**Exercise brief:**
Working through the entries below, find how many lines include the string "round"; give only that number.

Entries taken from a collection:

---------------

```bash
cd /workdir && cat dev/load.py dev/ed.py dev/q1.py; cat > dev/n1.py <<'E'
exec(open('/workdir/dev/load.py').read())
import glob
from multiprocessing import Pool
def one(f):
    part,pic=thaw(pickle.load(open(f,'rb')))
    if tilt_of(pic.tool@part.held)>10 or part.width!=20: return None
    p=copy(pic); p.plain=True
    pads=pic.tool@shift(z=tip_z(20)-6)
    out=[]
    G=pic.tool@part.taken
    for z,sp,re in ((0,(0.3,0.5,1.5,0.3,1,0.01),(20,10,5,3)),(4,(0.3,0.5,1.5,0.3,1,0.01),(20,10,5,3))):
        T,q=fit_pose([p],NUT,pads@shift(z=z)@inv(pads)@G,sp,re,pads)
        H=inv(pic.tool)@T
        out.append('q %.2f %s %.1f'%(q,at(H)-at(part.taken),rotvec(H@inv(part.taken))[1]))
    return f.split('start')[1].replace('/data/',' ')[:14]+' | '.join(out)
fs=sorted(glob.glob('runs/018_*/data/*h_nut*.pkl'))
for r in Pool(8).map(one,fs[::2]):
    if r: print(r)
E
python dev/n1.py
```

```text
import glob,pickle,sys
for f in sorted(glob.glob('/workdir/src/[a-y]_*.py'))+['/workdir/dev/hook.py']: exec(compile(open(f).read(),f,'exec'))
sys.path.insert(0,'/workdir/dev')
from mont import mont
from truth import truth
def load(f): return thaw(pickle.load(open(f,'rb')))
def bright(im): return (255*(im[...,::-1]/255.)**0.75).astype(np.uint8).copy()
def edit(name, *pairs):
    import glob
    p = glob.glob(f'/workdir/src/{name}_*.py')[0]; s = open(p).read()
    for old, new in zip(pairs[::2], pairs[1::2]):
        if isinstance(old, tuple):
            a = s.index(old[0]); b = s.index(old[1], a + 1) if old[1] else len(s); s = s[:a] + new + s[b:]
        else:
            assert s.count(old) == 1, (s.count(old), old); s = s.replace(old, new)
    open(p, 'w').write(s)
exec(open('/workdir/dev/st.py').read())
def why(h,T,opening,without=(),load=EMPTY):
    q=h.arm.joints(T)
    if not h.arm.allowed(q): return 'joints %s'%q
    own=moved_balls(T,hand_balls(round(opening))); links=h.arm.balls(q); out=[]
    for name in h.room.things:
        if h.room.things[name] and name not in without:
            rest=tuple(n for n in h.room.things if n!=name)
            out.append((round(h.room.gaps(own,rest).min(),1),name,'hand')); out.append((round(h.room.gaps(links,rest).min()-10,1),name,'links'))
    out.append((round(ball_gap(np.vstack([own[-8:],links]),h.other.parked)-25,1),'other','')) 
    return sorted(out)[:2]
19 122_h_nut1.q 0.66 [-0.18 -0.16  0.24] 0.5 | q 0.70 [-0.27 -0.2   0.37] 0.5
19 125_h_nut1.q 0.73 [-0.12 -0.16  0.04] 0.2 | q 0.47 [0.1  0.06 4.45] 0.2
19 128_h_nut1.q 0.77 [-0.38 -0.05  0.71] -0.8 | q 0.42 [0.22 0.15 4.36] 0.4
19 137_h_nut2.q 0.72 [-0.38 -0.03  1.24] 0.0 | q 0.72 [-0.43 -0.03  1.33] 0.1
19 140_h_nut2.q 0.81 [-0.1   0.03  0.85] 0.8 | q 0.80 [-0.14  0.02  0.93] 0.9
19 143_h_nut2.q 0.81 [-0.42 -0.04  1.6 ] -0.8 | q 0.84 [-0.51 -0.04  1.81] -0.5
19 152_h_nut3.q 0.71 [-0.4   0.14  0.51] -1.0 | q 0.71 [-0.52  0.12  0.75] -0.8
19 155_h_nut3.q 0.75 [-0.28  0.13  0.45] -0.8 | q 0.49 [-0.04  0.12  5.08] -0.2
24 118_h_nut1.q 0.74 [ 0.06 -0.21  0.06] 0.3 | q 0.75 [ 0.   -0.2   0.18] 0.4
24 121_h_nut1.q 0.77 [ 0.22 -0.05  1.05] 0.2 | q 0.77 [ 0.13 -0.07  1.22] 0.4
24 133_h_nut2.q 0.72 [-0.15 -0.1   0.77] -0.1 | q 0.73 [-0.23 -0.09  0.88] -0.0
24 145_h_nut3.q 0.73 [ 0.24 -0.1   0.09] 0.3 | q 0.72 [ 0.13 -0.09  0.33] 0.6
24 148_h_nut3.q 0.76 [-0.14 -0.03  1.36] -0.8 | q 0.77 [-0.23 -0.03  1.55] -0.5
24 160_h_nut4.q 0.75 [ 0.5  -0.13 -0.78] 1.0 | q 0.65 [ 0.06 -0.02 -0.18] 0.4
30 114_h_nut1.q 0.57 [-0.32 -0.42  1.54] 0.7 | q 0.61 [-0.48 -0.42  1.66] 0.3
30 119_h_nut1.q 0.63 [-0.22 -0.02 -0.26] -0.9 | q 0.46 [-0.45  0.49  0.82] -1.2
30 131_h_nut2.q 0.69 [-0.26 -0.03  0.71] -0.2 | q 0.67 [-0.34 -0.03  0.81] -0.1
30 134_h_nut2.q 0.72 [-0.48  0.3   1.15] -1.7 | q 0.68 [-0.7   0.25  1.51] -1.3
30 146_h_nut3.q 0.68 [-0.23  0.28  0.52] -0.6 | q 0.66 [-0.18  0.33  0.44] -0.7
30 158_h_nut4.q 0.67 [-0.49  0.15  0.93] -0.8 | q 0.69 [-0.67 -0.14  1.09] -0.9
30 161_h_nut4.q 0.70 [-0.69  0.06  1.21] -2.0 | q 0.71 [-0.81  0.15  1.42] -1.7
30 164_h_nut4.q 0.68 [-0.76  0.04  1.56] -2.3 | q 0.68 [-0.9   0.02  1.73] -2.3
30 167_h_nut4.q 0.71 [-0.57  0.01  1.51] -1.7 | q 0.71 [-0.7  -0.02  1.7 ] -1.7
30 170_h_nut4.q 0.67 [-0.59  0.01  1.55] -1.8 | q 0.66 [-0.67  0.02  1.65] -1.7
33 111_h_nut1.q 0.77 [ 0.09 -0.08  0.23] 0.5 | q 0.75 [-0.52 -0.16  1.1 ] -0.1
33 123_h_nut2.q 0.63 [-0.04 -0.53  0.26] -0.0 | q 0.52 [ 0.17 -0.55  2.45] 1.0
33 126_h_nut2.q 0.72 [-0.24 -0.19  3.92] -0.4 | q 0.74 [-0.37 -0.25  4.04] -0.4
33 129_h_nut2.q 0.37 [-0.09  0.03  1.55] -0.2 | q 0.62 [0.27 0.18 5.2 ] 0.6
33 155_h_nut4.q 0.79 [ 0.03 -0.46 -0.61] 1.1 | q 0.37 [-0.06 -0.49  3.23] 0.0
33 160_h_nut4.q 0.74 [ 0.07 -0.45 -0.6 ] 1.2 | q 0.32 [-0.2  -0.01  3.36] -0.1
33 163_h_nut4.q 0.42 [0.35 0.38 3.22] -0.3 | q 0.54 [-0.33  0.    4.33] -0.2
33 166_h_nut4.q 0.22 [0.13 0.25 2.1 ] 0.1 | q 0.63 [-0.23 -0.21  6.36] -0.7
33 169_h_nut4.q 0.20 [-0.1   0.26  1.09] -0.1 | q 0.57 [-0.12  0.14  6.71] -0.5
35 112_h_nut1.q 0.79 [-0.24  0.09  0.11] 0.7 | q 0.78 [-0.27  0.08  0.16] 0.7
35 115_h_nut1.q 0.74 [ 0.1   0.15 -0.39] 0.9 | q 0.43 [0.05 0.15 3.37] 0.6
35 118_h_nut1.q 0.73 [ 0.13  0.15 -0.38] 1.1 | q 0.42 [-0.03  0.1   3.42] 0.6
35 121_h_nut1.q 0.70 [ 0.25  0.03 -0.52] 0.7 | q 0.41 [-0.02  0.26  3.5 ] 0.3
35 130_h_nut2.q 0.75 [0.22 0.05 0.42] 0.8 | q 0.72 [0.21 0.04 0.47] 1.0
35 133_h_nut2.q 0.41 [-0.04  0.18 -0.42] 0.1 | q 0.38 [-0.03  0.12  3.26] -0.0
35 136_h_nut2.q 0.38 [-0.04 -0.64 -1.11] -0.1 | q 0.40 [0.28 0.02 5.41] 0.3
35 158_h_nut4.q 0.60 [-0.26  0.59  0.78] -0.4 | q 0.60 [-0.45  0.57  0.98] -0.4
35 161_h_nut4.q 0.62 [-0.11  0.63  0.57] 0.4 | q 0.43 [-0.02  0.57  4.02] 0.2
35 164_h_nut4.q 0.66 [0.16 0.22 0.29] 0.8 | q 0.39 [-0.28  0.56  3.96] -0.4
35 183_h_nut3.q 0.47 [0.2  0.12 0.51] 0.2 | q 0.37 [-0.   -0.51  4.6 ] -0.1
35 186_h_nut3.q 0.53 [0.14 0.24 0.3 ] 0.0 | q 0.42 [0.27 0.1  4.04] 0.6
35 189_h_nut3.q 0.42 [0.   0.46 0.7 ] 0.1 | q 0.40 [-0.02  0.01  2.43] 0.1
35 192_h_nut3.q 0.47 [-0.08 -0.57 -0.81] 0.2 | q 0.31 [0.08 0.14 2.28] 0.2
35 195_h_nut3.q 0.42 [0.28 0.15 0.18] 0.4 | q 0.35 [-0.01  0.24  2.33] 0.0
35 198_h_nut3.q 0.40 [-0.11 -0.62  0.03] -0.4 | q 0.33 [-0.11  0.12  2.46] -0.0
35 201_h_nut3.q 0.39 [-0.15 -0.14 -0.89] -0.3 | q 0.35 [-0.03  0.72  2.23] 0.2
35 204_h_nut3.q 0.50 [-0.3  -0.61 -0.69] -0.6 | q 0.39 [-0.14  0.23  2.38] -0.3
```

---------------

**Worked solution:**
3